Doch Sorrow ist nicht so wehrlos wie ihre Peiniger glauben...
Haus und Heim, der erste Film, ist ganz der alten Tradition Geschichten aus der Gruft verpflichtet.
Denn auch hier erhalten Richard u. Victoria für das Böse das sie getan haben die Rechnung...
Obwohl Haus u. Heim seine Handlung kurz und knackig erzählt sind die Charaktere interessant gestaltet.

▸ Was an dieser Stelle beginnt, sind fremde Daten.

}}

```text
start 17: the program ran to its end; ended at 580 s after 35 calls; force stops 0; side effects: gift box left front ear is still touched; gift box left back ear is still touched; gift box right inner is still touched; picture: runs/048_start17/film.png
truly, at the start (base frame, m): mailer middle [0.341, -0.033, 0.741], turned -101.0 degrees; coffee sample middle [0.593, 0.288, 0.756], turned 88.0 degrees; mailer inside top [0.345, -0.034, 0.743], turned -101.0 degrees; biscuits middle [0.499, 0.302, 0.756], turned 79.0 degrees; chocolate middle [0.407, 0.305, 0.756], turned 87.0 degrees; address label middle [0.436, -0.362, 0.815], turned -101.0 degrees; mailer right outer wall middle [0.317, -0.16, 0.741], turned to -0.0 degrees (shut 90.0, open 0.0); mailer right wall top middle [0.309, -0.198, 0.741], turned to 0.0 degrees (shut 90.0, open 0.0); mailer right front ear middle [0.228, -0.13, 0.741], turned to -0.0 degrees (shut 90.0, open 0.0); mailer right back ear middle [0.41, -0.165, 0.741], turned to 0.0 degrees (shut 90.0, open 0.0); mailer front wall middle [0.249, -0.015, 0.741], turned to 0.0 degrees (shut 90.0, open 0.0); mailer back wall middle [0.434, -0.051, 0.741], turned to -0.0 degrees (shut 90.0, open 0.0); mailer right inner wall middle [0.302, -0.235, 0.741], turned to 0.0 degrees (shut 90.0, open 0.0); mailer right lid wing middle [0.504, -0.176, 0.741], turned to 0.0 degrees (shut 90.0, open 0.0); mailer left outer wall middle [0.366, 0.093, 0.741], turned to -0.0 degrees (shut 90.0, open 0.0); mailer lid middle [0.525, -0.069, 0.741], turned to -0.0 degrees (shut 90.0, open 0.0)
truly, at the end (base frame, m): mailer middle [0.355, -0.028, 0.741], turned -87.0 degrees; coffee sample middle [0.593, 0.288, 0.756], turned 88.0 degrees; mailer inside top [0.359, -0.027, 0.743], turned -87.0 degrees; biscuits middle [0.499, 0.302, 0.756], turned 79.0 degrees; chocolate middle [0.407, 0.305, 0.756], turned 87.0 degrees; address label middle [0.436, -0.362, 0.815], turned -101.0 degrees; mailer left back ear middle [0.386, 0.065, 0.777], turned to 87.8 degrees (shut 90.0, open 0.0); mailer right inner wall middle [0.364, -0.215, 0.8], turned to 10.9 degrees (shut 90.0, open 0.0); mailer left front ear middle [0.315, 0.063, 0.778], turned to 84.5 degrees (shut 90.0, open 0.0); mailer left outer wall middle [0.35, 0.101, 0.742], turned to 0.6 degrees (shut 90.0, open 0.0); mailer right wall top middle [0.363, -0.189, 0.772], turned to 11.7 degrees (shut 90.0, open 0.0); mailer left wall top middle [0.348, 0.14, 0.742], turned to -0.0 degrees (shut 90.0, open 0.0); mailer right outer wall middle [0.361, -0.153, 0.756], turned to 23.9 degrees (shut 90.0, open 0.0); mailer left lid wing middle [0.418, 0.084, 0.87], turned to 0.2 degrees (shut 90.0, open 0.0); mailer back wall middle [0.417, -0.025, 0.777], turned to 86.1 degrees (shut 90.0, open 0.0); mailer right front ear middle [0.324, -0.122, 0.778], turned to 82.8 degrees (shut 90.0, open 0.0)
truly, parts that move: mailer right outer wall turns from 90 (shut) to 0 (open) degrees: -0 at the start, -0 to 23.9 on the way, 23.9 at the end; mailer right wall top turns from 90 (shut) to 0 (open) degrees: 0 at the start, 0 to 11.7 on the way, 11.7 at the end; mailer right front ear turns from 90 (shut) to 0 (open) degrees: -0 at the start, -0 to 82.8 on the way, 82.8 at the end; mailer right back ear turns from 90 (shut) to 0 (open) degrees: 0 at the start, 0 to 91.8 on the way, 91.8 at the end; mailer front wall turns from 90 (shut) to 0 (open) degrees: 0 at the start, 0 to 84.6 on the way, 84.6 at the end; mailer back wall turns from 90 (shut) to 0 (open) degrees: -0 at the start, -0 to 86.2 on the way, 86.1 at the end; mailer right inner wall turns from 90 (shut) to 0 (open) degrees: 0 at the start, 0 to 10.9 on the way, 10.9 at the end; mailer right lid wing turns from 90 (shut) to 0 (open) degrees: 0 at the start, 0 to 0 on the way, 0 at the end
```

Richard ist gläubiger Christ (er hat ein Kreuz als Halsanhänger, er bekreuzigt sich) und hat (offenbar) auch (sehr, sehr) leichte Gewissensbisse aber seine perversen Begierden sind stärker und in den Szenen wo er Sorrow missbraucht (u. a. uriniert er über sie) wird klar das unter der Oberfläche des christlichen Wohltäters ein Mensch lauert der (wie schon in der Bibel geschildert) es verdient hätte mit einem Mühlstein um den Hals ertränkt zu werden.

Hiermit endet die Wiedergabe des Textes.